Spazio Dei Sospiri

2011

 

Spazio dei Sospiri

pour orchestre (2011).

Commande de l’Orchestre Philharmonique de Liège pour son 50e anniversaire

Soupirs, à l’instar de ces silences en musique qui allègent et altèrent progressivement la trame luxuriante initiale, comme pour mieux faire entendre la sensibilité exquise d’une musique de chambre imaginaire transposée dans le monde de l’orchestre. Soupirs encore, sous la forme de respirations profondes proposées par les musiciens au milieu de l’œuvre ; d’abord par les vents, soufflant dans leur instrument sans faire entendre de hauteurs, seulement un frémissement poétique bruiteux imité ensuite par les cordes frottant leur archet de manière inhabituelle, juste pour offrir le chuintement métaphorique des désirs de sons entendus ou à entendre. Bref, cet « Espace de Soupirs » nous raconte évidemment une histoire à inventer pour chacun, une métaphore, à l’instar du « Sospiro » du madrigal italien dont il s’inspire. Mais loin de vouloir faire une allusion directe à ce genre musical, l’œuvre use de manière déguisée certaines de ses techniques, depuis l’expression mélodique (monodique) initiale, projetée petit à petit dans des espaces polyphoniques pour enfin trouver sa plénitude dans une écriture homorythmique « grandioso ». Le Lamento baroque est aussi de la partie, au même titre que Monteverdi. Ainsi, un petit cycle chromatique descendant s’articule-t-il d’abord caché au tréfonds de l’écriture pour peu à peu se révéler à la fin de l’oeuvre sous la forme d’un ostinato de harpe qui conclura ces désirs de soupirs conçus autour d’un travail orchestral en clair-obscur.

Quant à l’Orient cher au compositeur, il n’est jamais très loin, transpirant au gré des mélismes et des glissandi qui caractérisent la mélodie initiale. Celle-ci offrira d’ailleurs l’unique matériau de la pièce. Un assemblage de rythmes fuyants et d’intervalles obsessionnels qui contamineront peu à peu une texture faite d’alliages subtils et variés de couleurs instrumentales, pourtant déjà très présents dès les premières mesures.

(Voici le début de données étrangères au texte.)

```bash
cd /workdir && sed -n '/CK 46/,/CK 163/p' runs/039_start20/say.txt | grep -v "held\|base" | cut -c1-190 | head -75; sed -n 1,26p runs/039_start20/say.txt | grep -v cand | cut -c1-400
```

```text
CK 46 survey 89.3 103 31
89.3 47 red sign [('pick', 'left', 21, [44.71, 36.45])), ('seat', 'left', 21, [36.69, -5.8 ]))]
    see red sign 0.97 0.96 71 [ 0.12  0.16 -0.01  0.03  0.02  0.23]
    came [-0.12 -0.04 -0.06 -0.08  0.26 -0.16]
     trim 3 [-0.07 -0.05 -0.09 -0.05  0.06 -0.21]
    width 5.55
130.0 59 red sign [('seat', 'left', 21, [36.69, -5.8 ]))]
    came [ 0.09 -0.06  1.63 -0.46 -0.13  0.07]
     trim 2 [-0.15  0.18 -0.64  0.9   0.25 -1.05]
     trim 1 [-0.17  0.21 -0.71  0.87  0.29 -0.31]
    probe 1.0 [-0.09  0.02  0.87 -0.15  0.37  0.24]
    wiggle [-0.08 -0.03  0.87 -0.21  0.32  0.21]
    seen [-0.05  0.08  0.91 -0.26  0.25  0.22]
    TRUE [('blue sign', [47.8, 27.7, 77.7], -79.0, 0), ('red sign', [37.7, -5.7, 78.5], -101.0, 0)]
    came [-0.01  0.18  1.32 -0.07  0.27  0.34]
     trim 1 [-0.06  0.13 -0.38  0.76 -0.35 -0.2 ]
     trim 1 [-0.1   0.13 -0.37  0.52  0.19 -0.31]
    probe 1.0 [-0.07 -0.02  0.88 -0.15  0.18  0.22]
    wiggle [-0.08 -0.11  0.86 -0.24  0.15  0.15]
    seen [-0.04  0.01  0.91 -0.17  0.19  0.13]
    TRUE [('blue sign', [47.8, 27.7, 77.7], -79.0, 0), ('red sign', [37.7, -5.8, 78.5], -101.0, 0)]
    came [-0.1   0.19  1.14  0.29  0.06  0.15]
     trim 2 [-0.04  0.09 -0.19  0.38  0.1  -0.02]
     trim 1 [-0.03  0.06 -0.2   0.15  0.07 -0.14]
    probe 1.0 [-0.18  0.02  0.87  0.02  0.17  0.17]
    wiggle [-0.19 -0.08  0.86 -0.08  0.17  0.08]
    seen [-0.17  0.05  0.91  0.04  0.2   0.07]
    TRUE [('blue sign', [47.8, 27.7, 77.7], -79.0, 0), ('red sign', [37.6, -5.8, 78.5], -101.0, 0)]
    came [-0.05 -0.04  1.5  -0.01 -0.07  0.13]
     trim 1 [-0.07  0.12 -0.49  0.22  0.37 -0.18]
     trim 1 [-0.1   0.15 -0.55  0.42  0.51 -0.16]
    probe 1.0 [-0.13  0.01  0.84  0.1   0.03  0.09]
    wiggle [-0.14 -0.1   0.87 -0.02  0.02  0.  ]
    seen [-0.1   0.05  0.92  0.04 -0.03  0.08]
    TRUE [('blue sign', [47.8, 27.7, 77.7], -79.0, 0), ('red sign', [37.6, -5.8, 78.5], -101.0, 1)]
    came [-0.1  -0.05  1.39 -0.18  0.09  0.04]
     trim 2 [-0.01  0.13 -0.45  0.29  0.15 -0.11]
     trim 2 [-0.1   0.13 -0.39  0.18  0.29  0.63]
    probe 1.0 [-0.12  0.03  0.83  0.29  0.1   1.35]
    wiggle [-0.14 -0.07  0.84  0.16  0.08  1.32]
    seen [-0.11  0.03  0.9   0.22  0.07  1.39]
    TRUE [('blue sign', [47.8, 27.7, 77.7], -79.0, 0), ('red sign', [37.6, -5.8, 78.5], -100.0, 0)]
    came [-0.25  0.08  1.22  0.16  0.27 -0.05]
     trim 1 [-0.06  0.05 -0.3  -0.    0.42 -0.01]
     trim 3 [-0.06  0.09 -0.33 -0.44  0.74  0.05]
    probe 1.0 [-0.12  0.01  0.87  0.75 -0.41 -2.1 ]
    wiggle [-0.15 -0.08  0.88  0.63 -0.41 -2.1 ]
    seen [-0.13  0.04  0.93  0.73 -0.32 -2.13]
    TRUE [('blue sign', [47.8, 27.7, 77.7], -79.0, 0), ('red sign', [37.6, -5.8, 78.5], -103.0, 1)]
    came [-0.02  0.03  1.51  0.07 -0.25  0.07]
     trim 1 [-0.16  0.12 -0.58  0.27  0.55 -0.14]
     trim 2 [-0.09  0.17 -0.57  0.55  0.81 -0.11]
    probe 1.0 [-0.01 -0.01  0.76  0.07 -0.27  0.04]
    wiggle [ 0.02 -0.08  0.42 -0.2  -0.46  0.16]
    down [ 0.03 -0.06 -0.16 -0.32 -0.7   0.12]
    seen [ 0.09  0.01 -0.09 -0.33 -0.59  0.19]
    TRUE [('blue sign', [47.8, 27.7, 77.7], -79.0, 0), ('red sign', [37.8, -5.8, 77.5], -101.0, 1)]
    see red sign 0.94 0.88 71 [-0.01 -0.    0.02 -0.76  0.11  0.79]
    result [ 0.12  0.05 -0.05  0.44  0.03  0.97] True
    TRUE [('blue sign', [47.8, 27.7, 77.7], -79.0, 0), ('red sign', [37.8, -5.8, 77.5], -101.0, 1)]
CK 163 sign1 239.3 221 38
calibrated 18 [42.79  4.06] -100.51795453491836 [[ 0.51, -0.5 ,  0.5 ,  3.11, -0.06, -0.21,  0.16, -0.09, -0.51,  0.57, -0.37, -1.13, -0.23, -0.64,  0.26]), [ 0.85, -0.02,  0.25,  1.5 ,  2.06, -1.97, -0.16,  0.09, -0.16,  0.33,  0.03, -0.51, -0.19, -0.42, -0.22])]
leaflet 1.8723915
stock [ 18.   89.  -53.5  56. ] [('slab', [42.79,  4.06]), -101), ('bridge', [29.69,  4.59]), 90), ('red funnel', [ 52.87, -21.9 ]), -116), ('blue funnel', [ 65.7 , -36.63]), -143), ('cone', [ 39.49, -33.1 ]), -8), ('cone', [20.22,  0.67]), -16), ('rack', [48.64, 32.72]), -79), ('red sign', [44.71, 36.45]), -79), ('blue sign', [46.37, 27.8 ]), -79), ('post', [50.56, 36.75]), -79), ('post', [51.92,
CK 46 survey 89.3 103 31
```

Reste l’engagement du compositeur qui se manifeste par la métaphore du « Pont des Soupirs » vénitien (histoire de donner un surcroît de sens aux lignes précédentes), édifice architectural trop célèbre, qui reliait le Palais de Doges avec sa prison. Plaintes et lamentations seront donc présentes dans cette musique, à l’image de celles de ces prisonniers, le plus souvent politiques, qui profitaient d’un dernier regard de liberté avant de s’engouffrer dans l’obscurité des salles néfastes.

Dès lors, « Spazio dei sospiri » se veut comme un « pont miniature » jeté entre la chorégraphie indienne vigoureuse du Ramayana et la dramaturgie d’Arianne (ah, son merveilleux Lamento !), l’obscurité plaintive et l’espoir qui taraudent chaque prisonnier enfermé injustement, qu’il soit du passé, présent ou à venir ; le tout en quelques minutes où Mouvements, Espace et Soupirs nous parlent d’un jeu de l’âme contemporaine.

Cette pièce d’orchestre fut créée à l’Auditorium du Nouveau Siècle de Lille (France) le 10 février 2011 par L’Orchestre Philharmonique de Liège et de la Communauté Wallonie-Bruxelles sous la direction de Petri Sakari,

L’œuvre est dédiée à Jean-Pierre Rousseau, en remerciement à toute l’attention qu’il a prodiguée à ma musique au cours de ces dernières années à la Direction de cet orchestre magnifique.

Membre(s)
Durée
0:13:0
Effectif

Orchestre symphonique (3,3,3,3 - 4,3,3,1 - 3perc, timb, hpe - cordes) (13 min.)